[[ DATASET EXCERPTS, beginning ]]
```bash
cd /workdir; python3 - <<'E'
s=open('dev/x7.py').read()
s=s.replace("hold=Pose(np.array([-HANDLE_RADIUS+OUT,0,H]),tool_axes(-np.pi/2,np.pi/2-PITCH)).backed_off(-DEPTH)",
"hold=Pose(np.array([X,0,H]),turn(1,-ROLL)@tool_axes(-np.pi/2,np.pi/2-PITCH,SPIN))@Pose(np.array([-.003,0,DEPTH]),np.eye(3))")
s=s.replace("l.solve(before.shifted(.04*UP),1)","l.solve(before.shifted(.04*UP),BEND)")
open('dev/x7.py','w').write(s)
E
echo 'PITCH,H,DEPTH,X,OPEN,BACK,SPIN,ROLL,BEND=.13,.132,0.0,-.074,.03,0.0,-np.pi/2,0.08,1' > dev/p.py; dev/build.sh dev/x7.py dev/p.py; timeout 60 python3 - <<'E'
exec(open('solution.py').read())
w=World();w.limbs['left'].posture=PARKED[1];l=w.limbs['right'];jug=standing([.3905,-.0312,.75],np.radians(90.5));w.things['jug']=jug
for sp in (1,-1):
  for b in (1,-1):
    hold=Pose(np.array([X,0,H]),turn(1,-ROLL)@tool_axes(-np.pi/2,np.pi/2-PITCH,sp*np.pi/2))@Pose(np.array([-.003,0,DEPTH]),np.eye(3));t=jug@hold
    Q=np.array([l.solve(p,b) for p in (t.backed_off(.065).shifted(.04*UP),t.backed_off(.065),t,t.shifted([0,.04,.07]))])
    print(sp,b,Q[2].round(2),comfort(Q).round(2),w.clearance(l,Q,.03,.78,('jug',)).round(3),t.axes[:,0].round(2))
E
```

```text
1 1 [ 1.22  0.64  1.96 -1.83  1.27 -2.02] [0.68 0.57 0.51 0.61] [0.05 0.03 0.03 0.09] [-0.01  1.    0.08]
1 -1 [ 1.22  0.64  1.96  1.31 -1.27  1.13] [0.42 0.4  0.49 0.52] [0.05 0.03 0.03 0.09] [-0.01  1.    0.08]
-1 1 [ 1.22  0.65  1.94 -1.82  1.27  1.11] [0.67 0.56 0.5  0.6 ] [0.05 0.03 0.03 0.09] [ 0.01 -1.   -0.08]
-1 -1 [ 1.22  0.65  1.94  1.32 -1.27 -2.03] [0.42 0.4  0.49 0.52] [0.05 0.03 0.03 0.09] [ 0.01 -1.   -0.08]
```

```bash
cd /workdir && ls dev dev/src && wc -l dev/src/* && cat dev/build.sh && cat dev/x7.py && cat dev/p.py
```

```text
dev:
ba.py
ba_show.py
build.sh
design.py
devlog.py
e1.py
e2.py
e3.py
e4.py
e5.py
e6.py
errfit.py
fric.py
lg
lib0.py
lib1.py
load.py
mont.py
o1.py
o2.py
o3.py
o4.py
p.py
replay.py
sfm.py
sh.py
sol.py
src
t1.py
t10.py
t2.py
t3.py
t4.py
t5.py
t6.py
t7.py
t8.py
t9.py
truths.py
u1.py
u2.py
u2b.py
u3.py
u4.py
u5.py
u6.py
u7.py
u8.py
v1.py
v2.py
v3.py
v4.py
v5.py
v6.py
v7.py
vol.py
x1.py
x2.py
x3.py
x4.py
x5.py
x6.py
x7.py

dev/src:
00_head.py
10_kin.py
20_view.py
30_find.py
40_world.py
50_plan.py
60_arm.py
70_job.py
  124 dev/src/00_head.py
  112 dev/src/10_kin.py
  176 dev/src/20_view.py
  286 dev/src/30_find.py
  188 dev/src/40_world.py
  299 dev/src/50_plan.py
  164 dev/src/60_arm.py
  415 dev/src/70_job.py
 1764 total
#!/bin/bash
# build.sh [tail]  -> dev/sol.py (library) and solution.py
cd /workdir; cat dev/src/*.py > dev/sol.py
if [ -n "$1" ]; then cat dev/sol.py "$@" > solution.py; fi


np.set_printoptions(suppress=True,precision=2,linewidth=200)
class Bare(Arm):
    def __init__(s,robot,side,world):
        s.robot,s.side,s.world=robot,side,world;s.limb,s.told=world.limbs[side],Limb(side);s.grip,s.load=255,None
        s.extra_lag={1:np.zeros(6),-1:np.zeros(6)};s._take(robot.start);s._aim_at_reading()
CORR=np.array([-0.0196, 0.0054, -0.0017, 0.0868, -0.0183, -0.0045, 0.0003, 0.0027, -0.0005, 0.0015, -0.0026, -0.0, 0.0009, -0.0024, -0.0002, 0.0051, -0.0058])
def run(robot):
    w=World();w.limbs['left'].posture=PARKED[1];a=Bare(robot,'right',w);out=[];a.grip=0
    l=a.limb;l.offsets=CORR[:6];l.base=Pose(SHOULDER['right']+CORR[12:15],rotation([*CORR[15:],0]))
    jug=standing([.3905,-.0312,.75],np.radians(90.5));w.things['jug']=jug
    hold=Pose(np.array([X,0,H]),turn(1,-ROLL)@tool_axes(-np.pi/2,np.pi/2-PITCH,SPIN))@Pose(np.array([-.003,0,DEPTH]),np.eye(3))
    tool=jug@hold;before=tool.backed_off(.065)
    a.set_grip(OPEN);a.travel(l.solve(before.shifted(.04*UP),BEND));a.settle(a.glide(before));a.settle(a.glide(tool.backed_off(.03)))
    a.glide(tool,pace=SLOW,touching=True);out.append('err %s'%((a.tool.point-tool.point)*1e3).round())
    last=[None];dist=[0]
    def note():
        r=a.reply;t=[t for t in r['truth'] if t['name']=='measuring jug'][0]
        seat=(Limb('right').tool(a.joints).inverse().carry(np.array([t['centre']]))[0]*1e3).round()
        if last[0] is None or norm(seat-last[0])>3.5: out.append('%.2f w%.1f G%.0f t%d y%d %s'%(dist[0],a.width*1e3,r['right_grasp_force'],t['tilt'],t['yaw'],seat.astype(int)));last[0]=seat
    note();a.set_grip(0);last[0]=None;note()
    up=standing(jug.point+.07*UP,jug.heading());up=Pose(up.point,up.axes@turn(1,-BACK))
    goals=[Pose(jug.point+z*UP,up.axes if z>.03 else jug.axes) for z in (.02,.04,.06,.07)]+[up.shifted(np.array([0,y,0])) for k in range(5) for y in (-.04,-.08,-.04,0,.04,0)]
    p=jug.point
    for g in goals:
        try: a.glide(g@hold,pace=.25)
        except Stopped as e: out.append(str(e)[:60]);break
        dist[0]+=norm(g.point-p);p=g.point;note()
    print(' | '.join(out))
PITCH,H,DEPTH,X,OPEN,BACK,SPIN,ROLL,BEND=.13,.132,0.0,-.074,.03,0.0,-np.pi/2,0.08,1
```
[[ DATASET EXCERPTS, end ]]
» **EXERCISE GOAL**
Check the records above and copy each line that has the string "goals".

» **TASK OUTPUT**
    goals=[Pose(jug.point+z*UP,up.axes if z>.03 else jug.axes) for z in (.02,.04,.06,.07)]+[up.shifted(np.array([0,y,0])) for k in range(5) for y in (-.04,-.08,-.04,0,.04,0)]
    for g in goals:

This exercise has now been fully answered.